The first form (without Evaluate) is not explicitly a function of z ---
where z appears in the expression, it is actually a dummy variable.
Plot holds its first argument unevaluated, so there's no unbound "z" in
the function expression to match the iterator in Plot.  Even if the
first form DID work for you, it would be horrifically slow, as DSolve
would be invoked repeatedly, for each point in the Plot.

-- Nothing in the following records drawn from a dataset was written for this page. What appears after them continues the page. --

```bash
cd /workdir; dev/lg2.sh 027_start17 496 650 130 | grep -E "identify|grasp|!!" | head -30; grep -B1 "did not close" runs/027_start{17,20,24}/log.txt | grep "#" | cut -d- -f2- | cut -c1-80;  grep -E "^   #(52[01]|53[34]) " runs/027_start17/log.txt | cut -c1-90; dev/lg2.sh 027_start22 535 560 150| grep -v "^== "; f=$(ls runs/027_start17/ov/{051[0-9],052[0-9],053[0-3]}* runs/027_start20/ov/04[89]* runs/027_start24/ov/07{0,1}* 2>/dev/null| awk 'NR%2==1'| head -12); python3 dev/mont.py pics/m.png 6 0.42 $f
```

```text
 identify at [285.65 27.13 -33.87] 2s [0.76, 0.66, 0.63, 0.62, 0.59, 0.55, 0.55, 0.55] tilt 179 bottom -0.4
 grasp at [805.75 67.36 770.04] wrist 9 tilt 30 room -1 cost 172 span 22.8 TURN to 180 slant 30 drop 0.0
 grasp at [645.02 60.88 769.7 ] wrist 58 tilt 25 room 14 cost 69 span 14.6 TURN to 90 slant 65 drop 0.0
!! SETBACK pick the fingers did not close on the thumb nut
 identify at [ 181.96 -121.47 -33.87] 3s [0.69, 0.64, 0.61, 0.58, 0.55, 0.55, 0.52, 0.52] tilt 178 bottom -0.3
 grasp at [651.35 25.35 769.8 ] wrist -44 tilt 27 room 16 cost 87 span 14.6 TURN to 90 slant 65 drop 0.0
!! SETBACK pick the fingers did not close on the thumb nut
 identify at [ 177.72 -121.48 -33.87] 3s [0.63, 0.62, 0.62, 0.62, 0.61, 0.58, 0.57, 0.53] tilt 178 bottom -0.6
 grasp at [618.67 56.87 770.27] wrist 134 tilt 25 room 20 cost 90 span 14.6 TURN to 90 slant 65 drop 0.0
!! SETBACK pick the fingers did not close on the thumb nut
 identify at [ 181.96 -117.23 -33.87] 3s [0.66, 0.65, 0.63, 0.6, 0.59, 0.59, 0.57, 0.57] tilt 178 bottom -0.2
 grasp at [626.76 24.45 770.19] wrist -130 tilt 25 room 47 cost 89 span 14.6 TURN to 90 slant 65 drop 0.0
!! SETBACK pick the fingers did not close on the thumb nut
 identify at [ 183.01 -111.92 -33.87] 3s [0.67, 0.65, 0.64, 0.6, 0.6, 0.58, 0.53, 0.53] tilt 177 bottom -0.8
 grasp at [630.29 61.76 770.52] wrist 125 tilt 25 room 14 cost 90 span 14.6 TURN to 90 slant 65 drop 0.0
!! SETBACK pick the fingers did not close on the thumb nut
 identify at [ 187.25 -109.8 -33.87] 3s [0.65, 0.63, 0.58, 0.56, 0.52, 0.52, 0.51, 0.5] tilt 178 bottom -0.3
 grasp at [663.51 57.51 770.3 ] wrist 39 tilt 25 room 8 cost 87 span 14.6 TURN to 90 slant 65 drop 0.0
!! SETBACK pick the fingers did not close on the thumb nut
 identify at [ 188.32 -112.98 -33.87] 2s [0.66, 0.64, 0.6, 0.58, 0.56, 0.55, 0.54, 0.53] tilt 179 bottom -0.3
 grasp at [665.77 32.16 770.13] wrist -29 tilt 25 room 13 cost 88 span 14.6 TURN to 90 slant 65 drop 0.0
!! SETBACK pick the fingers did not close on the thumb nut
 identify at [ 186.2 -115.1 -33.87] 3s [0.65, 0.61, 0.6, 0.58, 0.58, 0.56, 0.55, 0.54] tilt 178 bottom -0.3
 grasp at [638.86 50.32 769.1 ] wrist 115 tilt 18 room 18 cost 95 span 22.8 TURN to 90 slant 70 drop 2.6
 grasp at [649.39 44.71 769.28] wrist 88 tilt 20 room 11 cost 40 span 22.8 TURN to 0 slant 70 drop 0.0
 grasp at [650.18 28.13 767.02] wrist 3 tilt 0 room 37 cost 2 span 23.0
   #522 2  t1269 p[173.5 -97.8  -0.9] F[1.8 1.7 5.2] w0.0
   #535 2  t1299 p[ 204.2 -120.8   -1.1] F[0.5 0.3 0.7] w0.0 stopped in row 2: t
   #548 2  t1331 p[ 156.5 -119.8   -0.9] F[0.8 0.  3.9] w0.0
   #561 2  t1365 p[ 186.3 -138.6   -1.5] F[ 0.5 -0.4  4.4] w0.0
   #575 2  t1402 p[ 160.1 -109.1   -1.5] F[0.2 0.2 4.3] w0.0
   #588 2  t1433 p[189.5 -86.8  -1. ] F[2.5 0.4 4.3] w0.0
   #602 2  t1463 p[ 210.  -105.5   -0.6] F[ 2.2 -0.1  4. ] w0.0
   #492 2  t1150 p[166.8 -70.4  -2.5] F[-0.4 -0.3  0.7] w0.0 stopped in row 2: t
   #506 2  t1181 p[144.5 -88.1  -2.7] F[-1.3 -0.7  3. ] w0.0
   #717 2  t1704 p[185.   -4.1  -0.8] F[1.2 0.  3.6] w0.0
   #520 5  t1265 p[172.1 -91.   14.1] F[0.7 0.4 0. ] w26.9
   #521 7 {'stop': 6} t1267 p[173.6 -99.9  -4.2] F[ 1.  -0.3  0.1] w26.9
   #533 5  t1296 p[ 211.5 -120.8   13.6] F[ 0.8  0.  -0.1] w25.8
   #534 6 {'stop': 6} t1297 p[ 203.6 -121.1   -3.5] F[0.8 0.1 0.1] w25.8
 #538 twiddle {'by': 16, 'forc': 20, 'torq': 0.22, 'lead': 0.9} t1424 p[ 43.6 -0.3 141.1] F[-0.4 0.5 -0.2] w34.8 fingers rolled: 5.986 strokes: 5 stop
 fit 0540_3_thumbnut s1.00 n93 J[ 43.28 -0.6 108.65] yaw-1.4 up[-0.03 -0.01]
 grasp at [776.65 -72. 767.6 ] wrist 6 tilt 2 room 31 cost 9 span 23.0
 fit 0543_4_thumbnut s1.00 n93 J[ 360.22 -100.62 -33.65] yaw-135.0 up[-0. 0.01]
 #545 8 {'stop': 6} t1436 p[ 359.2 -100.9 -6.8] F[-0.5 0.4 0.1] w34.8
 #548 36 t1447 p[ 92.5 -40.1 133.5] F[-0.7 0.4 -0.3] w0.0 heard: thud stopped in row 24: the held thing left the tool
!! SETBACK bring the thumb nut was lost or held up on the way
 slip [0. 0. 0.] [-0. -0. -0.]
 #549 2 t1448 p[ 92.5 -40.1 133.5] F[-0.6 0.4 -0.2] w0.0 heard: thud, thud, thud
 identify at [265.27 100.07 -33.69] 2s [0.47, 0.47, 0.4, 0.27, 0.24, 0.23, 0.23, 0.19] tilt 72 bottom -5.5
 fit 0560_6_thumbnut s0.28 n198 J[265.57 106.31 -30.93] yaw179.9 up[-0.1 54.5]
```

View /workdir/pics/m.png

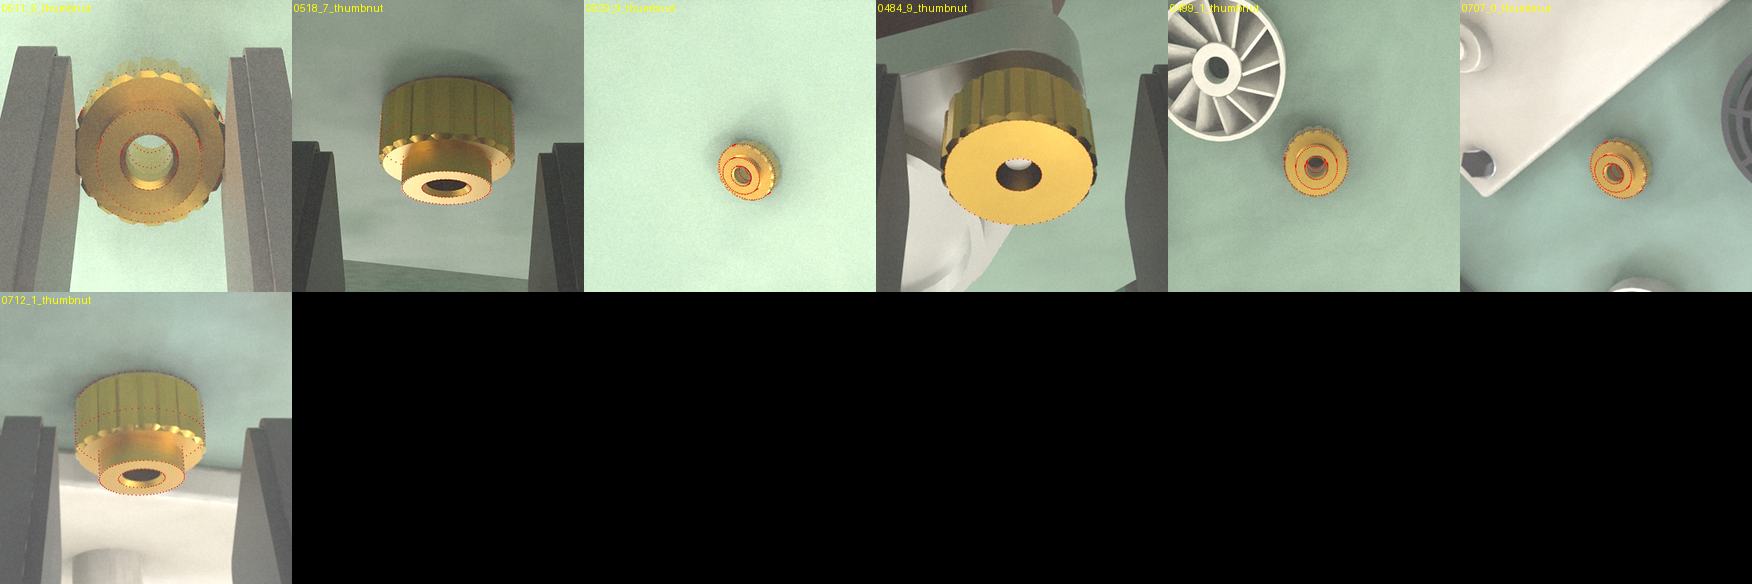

"Unless otherwise specified, f is not evaluated until a specific value
has been assigned to i, and is then evaluated for each value of i
chosen. You can use Evaluate[f] to make f be evaluated immediately,
rather than only after a specific value has been assigned to i."  (A.4.2
under Help for Plot)

Bobby Treat

-----Original Message-----
From: Vladimir Bondarenko [mailto:vvb at mail.strace.net] 
To: mathgroup at smc.vnet.net
Subject: [mg33946] [mg33925] Why these graphs differ?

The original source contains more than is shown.